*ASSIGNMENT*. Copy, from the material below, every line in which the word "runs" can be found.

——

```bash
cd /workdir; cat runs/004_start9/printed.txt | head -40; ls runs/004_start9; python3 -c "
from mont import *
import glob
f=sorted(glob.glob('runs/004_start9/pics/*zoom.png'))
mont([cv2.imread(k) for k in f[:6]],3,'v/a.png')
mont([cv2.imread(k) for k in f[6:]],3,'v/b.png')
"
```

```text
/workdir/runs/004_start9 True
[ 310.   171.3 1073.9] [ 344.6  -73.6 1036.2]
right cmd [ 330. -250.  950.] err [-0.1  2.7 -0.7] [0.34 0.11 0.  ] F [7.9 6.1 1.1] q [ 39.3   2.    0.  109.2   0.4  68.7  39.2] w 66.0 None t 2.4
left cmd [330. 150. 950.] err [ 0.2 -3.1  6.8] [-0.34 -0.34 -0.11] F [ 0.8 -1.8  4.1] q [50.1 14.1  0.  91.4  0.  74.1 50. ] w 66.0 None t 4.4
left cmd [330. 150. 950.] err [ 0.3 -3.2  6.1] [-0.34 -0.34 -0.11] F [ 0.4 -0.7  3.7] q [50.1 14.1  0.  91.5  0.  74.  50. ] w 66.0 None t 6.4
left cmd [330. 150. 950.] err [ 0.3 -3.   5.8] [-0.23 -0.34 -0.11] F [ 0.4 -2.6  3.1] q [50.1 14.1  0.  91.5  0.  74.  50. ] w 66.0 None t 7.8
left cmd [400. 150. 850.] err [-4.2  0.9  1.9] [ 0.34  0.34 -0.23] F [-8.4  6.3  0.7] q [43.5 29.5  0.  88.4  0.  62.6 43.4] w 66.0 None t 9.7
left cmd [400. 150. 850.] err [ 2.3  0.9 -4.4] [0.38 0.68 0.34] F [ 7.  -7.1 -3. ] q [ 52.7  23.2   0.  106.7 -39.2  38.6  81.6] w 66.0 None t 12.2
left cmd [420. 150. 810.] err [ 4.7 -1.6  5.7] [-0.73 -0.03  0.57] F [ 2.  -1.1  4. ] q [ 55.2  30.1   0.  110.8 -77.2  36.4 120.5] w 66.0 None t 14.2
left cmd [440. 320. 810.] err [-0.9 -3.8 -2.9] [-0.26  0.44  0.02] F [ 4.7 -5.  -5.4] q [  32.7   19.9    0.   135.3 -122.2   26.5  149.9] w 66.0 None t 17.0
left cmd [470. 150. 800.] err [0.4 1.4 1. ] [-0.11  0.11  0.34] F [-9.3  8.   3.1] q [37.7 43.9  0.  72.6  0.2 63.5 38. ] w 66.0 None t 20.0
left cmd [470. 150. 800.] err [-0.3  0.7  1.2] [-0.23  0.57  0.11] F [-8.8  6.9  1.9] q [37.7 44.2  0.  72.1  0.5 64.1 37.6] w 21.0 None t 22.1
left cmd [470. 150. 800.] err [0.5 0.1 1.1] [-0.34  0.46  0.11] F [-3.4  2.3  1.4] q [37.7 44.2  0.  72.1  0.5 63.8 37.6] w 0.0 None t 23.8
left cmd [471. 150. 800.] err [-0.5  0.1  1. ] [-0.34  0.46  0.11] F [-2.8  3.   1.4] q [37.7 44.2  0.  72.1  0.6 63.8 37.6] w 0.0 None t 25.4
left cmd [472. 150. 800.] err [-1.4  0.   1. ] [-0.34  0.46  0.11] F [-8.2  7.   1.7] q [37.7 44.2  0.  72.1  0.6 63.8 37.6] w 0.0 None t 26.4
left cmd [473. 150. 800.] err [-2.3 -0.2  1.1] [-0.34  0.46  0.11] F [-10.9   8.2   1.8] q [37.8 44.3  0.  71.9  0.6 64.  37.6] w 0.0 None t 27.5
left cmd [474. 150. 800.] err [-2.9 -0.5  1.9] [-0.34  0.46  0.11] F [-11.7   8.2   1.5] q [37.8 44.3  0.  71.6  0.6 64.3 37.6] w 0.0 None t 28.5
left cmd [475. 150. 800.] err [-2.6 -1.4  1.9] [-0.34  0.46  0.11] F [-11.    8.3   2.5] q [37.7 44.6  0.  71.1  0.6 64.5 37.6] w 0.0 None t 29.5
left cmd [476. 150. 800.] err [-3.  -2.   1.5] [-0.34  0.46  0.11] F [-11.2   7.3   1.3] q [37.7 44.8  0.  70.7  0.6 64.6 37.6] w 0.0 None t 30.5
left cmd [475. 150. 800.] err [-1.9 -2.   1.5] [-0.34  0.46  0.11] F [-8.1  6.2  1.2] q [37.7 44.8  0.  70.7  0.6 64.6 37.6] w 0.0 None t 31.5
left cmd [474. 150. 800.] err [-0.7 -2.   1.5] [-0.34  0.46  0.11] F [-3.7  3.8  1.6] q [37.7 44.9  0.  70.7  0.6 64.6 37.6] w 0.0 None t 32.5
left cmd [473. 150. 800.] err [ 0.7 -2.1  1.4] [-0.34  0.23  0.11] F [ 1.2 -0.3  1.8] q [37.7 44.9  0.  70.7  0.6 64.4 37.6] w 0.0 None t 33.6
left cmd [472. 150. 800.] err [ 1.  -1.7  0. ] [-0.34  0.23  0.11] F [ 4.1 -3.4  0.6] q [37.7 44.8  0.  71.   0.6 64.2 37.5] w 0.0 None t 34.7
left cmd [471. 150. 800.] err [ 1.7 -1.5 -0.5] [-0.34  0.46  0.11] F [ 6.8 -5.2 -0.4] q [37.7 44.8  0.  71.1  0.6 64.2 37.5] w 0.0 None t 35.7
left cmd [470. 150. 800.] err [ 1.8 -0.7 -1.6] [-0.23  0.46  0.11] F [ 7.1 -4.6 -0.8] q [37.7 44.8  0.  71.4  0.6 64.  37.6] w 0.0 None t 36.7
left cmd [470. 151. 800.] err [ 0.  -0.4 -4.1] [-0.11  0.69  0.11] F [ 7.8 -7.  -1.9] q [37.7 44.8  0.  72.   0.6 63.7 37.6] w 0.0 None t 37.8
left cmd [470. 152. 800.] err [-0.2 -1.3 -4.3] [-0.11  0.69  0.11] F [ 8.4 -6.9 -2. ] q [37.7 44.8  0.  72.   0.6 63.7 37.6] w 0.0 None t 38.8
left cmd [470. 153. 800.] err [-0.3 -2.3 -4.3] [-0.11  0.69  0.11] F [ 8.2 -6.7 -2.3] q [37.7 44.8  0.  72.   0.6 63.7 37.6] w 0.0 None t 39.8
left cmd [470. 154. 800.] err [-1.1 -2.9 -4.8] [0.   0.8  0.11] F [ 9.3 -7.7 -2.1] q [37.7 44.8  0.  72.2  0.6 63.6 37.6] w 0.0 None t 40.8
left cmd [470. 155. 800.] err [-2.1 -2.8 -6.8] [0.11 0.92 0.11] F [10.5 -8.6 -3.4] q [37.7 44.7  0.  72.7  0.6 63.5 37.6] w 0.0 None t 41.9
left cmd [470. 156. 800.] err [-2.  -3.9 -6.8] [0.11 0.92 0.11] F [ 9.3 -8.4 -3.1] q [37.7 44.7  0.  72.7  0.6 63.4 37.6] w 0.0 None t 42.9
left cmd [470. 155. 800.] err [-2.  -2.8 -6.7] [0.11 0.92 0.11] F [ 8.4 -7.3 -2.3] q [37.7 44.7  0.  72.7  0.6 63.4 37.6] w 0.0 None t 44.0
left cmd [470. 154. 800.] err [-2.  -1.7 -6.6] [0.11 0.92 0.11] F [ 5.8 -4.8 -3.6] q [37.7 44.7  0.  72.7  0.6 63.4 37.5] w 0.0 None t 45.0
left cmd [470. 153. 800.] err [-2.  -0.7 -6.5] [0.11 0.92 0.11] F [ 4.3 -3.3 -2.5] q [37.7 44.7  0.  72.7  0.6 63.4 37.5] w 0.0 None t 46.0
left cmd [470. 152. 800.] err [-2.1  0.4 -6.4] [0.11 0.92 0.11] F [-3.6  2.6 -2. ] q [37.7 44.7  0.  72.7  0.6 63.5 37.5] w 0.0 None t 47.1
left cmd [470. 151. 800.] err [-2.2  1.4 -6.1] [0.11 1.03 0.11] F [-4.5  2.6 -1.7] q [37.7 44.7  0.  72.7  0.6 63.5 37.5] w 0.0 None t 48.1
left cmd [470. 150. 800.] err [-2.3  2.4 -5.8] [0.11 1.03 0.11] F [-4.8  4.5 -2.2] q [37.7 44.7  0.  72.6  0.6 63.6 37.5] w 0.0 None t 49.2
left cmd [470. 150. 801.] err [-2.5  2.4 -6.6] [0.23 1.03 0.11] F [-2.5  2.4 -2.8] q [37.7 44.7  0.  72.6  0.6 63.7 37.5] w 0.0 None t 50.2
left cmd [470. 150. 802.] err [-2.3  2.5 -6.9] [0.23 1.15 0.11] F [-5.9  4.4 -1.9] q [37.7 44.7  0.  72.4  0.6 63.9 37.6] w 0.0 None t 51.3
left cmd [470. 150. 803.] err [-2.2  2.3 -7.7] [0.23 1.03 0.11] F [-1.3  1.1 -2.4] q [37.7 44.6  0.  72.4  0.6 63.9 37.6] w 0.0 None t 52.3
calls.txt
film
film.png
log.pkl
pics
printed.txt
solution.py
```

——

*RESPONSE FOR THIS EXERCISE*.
cd /workdir; cat runs/004_start9/printed.txt | head -40; ls runs/004_start9; python3 -c "
f=sorted(glob.glob('runs/004_start9/pics/*zoom.png'))
/workdir/runs/004_start9 True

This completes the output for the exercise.